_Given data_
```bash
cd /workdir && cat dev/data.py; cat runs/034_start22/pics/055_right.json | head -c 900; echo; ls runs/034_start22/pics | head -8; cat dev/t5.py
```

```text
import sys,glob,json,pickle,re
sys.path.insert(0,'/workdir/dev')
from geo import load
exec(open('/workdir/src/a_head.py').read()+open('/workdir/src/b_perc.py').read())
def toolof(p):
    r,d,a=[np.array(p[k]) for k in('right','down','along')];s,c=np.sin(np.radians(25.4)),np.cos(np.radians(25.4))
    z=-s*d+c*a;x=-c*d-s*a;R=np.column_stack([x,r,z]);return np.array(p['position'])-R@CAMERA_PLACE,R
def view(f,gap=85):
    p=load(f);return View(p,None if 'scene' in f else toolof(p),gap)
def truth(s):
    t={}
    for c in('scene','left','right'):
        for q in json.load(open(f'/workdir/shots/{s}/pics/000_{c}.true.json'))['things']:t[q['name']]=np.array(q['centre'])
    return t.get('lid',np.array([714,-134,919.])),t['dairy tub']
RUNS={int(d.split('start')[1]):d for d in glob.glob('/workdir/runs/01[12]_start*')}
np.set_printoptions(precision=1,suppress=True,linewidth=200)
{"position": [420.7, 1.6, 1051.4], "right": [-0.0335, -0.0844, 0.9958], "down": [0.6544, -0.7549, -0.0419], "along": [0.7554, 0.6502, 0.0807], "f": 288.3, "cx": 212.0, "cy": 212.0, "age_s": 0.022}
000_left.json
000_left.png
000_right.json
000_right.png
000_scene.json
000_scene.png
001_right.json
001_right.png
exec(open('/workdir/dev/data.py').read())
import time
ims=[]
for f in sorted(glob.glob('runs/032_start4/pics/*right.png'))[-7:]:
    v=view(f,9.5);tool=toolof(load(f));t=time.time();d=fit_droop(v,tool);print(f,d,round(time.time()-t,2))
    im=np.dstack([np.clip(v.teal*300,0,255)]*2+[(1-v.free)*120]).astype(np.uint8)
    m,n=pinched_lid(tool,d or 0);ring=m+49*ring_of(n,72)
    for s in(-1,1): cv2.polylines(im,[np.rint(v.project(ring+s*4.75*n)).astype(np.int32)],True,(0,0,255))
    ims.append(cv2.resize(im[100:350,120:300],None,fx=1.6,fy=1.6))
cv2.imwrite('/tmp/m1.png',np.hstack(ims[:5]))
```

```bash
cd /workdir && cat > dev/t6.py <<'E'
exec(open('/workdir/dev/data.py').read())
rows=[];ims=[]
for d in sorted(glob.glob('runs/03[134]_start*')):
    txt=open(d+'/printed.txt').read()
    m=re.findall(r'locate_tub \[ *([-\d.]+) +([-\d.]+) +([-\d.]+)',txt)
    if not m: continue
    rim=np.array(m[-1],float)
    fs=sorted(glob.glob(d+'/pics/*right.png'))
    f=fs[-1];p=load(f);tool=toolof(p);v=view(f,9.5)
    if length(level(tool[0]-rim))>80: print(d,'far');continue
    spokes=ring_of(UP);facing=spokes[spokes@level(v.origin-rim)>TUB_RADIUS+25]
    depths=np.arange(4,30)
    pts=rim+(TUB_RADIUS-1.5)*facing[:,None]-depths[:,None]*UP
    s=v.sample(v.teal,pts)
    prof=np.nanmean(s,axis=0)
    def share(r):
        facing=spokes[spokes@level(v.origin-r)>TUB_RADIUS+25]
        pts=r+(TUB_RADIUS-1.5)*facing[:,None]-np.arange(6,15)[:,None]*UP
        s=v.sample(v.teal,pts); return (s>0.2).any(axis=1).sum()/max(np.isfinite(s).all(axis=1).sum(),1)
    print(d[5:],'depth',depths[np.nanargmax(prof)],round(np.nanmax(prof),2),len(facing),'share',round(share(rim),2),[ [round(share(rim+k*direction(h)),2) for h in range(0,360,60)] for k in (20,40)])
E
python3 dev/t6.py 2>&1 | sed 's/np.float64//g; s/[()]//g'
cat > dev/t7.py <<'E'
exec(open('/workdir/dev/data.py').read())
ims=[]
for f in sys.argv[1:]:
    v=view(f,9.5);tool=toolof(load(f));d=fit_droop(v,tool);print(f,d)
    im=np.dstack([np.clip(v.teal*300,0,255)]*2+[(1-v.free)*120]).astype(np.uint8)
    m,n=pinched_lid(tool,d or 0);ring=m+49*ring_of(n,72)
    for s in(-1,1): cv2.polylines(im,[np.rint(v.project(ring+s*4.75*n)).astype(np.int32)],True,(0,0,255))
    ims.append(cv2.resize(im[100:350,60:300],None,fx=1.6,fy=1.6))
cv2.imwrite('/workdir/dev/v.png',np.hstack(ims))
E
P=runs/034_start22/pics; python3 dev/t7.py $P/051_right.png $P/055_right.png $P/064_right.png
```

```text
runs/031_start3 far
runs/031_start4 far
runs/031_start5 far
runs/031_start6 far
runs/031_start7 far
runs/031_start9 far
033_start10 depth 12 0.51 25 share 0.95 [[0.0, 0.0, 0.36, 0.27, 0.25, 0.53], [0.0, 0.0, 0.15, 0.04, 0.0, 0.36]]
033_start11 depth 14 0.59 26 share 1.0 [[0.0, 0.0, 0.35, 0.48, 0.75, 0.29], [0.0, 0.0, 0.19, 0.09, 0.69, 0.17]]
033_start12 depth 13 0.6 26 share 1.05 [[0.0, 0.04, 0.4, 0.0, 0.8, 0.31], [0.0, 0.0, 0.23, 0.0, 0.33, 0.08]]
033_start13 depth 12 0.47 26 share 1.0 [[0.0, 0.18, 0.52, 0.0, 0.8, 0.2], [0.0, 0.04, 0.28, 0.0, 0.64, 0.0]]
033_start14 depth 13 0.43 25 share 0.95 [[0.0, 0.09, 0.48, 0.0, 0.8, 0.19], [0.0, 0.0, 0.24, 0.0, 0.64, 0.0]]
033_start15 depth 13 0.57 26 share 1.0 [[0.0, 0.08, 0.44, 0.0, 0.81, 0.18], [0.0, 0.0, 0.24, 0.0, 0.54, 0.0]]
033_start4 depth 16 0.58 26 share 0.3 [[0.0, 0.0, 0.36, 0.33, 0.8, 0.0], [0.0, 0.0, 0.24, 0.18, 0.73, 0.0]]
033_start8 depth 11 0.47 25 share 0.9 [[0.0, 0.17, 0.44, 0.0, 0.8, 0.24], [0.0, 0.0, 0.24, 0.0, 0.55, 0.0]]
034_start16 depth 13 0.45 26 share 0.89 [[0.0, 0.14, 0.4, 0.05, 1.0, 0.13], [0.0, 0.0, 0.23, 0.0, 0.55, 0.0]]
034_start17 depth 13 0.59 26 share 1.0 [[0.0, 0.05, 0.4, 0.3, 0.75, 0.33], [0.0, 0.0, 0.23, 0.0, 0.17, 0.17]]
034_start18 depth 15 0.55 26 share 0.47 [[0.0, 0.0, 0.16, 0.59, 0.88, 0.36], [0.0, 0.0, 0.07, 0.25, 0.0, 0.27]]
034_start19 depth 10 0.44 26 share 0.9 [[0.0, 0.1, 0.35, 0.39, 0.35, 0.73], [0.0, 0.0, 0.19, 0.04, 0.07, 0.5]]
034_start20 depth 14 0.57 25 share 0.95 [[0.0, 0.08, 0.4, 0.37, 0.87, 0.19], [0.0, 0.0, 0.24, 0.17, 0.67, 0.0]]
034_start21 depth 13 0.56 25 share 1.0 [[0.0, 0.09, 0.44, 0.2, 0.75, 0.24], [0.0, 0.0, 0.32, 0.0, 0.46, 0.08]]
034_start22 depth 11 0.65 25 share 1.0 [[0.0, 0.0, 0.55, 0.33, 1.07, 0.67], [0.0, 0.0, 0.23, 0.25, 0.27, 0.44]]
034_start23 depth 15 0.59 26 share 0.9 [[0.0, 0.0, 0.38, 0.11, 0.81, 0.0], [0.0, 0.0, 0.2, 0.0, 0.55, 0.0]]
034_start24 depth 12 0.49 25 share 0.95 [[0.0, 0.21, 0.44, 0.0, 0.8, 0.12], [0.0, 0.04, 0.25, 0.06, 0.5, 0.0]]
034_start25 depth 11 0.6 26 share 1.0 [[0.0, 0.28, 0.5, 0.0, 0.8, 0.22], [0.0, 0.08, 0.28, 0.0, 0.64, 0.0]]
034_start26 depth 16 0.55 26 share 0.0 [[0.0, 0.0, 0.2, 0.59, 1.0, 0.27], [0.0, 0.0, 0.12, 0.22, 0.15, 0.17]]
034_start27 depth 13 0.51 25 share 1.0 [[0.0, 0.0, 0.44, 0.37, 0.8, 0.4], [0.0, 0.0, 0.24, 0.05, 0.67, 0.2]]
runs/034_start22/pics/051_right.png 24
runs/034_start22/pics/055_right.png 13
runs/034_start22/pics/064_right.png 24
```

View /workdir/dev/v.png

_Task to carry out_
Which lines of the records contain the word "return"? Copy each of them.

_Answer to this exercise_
    z=-s*d+c*a;x=-c*d-s*a;R=np.column_stack([x,r,z]);return np.array(p['position'])-R@CAMERA_PLACE,R
    p=load(f);return View(p,None if 'scene' in f else toolof(p),gap)
    return t.get('lid',np.array([714,-134,919.])),t['dairy tub']
        s=v.sample(v.teal,pts); return (s>0.2).any(axis=1).sum()/max(np.isfinite(s).all(axis=1).sum(),1)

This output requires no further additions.